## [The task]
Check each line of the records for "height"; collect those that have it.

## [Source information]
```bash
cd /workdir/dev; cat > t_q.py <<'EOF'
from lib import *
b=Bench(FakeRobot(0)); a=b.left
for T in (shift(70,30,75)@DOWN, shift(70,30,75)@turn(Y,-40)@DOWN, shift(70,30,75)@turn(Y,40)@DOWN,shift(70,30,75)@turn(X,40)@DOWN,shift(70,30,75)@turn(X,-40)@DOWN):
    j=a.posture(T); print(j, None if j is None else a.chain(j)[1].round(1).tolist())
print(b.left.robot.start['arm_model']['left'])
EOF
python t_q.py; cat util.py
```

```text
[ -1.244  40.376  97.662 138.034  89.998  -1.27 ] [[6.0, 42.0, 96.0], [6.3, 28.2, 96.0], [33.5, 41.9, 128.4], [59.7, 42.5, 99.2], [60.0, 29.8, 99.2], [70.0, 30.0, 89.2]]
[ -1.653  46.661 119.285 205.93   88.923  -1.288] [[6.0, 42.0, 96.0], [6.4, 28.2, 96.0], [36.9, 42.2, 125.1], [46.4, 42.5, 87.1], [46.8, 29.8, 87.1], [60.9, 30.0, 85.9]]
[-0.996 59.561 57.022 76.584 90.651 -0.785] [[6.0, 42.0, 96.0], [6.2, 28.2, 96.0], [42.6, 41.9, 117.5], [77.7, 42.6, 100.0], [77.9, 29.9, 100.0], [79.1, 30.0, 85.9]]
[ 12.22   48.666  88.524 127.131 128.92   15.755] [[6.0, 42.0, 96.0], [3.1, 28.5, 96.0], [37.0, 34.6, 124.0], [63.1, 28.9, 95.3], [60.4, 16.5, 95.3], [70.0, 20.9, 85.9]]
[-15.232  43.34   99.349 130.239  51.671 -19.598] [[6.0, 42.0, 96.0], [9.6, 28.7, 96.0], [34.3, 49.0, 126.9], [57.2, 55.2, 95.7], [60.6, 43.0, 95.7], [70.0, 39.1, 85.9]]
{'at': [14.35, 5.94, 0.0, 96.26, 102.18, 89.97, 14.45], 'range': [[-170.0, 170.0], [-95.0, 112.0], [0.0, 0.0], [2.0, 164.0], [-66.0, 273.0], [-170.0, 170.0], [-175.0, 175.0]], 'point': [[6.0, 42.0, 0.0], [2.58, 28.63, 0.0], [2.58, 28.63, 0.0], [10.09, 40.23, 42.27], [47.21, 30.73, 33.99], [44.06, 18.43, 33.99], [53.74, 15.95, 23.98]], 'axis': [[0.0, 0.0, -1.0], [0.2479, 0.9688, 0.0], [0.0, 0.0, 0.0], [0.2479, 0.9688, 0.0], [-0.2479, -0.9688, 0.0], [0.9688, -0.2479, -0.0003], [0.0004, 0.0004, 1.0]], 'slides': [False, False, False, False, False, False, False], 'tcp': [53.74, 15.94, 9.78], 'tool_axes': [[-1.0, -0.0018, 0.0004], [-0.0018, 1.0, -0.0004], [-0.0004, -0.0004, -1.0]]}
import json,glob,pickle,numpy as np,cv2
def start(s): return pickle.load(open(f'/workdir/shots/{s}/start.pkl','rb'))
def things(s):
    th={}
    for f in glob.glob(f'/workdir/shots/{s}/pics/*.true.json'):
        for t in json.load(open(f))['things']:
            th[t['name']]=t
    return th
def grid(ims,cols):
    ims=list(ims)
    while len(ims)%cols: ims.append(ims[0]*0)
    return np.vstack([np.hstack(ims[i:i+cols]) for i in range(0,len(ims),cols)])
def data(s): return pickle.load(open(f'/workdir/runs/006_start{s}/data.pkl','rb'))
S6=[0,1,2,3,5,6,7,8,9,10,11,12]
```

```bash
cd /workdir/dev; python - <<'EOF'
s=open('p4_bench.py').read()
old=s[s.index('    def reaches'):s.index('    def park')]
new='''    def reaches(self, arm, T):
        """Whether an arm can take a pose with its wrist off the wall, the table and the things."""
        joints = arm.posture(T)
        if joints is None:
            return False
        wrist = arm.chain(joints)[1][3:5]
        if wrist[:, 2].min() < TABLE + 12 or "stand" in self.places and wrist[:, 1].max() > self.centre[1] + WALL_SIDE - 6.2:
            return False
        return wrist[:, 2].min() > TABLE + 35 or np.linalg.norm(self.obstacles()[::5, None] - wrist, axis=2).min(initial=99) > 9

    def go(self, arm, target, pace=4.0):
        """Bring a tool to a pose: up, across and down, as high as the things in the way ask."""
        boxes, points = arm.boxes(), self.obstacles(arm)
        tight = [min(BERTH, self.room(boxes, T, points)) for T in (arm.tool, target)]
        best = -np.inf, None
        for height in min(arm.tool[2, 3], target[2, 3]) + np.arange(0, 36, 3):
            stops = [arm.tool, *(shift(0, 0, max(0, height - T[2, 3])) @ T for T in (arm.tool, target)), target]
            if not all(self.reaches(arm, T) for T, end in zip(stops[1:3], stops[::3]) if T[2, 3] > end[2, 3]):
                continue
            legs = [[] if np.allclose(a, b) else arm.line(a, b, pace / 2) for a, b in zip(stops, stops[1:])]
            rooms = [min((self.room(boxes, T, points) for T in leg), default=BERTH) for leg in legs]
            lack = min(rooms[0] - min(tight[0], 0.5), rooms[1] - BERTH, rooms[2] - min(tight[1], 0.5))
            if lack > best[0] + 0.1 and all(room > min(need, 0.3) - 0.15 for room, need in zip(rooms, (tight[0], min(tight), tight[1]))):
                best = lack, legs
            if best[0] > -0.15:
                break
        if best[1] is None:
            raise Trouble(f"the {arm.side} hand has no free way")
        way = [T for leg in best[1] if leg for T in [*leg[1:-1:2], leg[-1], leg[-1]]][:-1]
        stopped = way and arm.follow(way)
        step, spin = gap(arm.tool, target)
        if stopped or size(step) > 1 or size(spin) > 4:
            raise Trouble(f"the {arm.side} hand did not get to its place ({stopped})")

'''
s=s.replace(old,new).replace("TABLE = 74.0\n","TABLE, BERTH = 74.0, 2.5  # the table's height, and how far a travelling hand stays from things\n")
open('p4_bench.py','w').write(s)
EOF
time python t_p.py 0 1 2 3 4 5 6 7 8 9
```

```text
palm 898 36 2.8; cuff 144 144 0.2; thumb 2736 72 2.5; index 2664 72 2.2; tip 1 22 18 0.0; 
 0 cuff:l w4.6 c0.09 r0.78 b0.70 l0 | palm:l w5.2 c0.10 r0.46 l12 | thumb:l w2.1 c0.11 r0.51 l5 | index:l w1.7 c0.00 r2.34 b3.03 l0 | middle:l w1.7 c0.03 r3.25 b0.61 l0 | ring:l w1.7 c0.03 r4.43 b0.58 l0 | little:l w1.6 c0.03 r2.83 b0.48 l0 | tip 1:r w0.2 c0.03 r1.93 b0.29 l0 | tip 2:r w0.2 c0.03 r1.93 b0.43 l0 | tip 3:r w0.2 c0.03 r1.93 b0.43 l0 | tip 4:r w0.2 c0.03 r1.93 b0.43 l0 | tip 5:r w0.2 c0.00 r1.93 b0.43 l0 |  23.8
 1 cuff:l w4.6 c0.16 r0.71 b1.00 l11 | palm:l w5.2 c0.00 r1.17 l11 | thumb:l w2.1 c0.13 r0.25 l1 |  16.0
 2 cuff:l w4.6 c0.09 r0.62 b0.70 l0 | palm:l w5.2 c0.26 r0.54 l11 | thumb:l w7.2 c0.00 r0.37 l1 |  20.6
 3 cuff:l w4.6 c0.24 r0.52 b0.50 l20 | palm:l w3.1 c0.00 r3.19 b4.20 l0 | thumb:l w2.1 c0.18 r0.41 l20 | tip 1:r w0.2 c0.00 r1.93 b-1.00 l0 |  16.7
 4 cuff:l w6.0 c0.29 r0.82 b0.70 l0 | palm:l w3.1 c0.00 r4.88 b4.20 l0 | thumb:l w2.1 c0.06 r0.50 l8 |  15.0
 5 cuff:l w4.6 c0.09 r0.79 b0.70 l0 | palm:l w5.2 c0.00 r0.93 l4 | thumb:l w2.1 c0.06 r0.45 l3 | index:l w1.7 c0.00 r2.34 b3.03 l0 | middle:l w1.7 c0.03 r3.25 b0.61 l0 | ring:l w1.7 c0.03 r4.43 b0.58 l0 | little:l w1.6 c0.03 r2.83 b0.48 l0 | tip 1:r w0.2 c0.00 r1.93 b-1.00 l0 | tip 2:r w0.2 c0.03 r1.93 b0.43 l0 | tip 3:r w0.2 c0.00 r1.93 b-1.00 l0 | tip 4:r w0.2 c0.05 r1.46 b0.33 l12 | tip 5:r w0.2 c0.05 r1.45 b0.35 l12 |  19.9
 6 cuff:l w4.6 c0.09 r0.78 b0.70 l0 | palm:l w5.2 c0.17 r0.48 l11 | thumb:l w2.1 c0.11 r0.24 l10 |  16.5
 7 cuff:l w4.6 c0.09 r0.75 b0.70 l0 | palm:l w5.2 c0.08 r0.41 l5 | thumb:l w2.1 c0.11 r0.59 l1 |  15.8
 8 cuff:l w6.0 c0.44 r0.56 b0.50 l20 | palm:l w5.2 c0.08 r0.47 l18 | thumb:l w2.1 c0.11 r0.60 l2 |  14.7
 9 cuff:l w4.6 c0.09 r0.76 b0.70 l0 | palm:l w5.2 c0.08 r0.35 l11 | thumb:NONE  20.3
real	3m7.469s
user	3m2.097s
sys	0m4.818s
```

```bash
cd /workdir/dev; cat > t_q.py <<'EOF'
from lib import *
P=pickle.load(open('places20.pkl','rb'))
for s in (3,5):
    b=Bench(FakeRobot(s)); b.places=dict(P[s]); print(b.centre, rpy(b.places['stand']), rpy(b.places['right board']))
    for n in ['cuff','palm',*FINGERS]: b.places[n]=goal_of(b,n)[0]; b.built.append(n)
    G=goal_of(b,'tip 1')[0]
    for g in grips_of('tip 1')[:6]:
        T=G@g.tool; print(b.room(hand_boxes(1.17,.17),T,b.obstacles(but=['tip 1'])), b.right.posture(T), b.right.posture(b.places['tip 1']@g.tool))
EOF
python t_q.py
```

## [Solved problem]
        for height in min(arm.tool[2, 3], target[2, 3]) + np.arange(0, 36, 3):
            stops = [arm.tool, *(shift(0, 0, max(0, height - T[2, 3])) @ T for T in (arm.tool, target)), target]
s=s.replace(old,new).replace("TABLE = 74.0\n","TABLE, BERTH = 74.0, 2.5  # the table's height, and how far a travelling hand stays from things\n")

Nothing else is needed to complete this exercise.